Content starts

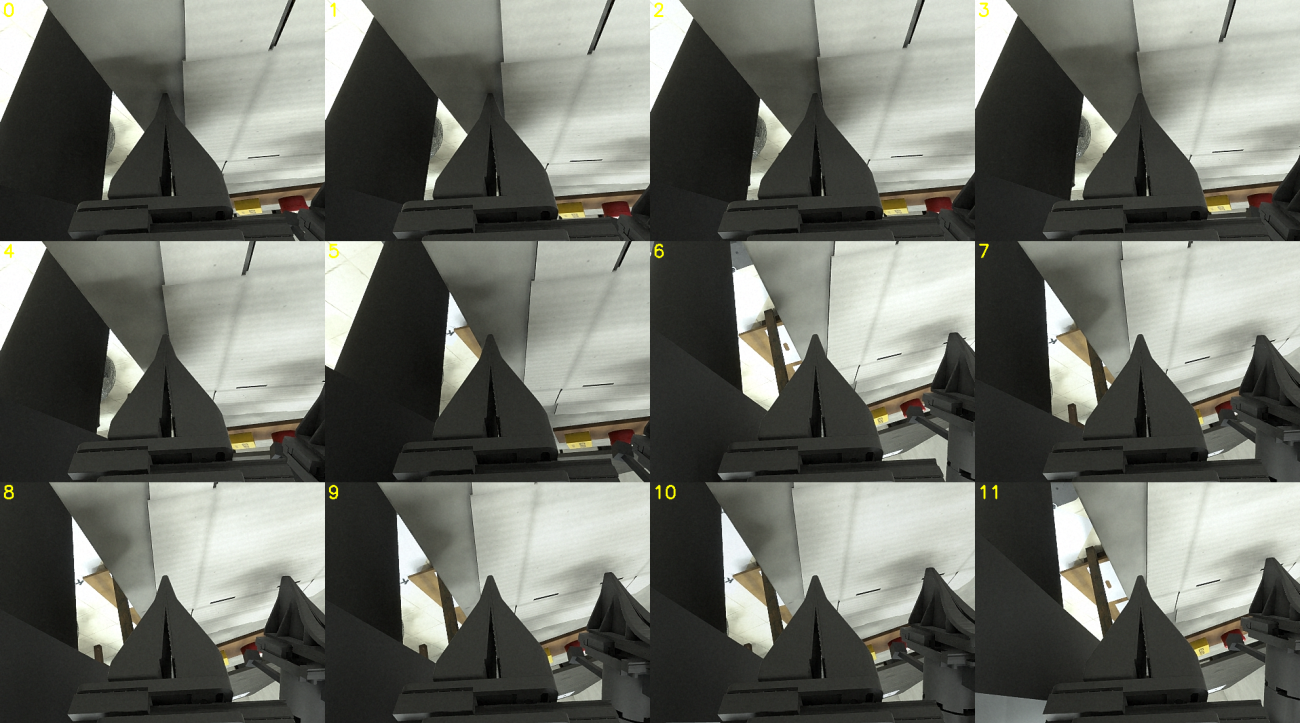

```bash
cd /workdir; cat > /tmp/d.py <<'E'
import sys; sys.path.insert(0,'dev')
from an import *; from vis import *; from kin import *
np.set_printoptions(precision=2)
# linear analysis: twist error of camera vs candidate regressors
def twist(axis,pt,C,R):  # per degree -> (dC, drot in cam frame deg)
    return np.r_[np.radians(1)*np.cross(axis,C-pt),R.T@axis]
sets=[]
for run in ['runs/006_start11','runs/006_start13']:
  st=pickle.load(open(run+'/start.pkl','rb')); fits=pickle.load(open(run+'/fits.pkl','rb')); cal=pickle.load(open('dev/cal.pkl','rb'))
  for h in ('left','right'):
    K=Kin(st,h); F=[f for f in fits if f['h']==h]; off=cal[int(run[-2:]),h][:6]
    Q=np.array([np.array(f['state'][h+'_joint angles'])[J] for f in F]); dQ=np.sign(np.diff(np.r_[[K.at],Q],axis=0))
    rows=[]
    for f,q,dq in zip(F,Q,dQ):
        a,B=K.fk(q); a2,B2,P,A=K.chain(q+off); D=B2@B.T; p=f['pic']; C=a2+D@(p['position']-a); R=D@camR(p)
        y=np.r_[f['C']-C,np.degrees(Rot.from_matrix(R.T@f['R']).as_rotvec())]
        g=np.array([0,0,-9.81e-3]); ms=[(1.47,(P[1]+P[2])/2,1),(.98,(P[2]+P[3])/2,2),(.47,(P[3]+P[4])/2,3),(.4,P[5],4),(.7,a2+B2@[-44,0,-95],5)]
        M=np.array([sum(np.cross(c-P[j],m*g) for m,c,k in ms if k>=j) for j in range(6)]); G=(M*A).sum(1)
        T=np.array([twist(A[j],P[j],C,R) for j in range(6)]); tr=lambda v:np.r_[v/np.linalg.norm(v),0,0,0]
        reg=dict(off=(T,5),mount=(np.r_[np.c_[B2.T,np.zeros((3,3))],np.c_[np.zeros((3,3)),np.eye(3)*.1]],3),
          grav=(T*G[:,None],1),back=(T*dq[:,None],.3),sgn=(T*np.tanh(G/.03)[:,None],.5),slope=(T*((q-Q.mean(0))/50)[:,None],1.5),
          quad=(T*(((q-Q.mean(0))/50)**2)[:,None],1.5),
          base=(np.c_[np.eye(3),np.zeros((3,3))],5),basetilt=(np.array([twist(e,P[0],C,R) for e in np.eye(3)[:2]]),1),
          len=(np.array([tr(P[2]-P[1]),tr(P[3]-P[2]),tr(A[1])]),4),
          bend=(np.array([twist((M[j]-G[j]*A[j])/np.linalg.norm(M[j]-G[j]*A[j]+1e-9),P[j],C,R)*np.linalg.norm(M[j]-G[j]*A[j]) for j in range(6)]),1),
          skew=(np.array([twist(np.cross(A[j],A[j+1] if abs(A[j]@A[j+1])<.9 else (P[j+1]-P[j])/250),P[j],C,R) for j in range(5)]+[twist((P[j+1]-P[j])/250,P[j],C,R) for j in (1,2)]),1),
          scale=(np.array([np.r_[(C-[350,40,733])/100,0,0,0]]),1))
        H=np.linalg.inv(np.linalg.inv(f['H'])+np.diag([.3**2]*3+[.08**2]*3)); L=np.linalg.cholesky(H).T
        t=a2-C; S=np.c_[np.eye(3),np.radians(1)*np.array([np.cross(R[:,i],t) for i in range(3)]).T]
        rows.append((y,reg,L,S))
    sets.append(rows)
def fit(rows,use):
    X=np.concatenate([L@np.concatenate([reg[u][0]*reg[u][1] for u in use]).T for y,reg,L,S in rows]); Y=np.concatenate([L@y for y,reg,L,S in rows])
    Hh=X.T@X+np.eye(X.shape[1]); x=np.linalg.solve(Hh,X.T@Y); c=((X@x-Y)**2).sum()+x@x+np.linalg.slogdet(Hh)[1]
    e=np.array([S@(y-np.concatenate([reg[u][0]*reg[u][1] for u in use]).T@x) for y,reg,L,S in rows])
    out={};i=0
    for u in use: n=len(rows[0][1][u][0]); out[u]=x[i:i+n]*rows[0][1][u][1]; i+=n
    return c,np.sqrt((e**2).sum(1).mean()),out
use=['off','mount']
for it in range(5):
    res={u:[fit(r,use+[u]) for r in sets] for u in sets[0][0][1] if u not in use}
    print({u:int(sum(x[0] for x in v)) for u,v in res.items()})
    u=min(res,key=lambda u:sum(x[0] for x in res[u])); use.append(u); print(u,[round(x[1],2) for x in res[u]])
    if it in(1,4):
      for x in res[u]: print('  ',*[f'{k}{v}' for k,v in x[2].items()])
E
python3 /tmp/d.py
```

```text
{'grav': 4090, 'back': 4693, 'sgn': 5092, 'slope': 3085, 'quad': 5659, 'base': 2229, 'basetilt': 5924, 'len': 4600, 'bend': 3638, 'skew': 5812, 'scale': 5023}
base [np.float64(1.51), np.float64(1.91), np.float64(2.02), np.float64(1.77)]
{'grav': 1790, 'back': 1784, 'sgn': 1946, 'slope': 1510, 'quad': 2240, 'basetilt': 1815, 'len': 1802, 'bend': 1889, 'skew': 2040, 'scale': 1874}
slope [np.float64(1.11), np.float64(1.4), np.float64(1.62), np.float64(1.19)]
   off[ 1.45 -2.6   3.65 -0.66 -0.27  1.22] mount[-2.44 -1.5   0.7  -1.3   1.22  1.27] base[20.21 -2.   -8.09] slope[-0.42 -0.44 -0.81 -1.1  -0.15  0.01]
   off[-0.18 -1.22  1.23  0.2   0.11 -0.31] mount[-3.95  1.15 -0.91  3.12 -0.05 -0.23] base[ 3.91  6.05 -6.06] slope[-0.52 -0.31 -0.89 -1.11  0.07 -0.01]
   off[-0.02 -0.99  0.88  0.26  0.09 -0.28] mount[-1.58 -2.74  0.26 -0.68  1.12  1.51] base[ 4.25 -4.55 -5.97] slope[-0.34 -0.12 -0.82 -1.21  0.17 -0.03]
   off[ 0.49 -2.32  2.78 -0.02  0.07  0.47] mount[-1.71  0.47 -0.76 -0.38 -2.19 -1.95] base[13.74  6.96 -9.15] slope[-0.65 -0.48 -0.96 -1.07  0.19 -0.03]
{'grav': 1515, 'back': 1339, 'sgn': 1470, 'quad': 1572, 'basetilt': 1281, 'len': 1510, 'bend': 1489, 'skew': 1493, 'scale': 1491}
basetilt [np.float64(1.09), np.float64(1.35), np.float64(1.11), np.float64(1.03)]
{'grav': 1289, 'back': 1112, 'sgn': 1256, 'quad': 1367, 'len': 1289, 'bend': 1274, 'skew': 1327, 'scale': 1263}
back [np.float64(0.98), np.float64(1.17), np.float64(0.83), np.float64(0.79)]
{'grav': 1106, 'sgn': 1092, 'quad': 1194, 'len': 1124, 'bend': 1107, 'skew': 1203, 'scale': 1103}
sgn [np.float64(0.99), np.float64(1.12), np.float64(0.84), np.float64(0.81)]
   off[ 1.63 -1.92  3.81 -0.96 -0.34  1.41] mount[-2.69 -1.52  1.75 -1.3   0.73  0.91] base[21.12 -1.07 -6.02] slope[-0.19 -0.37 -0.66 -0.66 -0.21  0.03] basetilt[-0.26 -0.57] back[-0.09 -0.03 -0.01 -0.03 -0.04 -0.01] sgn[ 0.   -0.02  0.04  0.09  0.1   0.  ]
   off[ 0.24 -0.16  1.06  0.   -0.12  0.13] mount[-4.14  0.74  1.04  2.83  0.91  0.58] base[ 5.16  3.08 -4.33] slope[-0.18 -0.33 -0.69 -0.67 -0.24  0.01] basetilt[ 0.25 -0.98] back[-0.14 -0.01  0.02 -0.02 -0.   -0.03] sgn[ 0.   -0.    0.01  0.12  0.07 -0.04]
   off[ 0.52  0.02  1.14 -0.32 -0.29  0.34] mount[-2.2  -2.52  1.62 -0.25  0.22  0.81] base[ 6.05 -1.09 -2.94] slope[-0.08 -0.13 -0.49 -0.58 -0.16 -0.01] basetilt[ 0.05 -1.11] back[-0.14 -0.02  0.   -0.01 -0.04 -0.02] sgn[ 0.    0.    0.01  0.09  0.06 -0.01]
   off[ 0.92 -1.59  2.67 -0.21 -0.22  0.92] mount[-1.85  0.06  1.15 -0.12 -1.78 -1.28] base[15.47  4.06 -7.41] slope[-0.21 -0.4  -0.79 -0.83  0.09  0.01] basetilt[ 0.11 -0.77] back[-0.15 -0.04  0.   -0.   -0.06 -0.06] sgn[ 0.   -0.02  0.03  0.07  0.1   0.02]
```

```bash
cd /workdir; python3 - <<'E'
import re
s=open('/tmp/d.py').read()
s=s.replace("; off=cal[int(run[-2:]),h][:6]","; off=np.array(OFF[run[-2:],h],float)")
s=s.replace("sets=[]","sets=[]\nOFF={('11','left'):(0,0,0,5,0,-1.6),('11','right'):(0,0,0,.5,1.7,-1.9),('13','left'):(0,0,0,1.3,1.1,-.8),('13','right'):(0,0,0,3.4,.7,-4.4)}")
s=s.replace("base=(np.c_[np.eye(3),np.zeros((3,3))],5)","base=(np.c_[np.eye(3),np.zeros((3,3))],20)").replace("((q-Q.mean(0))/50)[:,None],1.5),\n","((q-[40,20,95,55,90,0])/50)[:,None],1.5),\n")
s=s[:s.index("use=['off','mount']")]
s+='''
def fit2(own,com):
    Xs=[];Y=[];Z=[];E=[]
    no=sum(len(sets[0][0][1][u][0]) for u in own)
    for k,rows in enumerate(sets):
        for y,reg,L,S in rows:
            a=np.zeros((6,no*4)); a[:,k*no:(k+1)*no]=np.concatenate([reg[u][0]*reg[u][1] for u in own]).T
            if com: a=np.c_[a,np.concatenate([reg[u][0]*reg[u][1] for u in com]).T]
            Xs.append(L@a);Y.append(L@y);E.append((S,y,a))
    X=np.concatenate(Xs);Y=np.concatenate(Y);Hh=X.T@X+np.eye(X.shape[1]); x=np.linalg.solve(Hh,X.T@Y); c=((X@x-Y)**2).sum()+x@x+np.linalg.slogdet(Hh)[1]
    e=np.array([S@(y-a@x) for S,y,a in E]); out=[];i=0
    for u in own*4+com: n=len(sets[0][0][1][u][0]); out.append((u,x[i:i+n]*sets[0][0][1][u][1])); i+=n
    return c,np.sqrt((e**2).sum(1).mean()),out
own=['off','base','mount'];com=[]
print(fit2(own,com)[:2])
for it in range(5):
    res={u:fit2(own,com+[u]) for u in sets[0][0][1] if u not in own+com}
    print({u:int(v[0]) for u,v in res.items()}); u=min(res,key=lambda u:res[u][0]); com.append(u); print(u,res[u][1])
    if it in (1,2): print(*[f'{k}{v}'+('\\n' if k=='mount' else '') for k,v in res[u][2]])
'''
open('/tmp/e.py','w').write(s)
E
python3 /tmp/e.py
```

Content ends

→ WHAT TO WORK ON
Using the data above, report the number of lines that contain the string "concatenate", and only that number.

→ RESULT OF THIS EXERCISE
5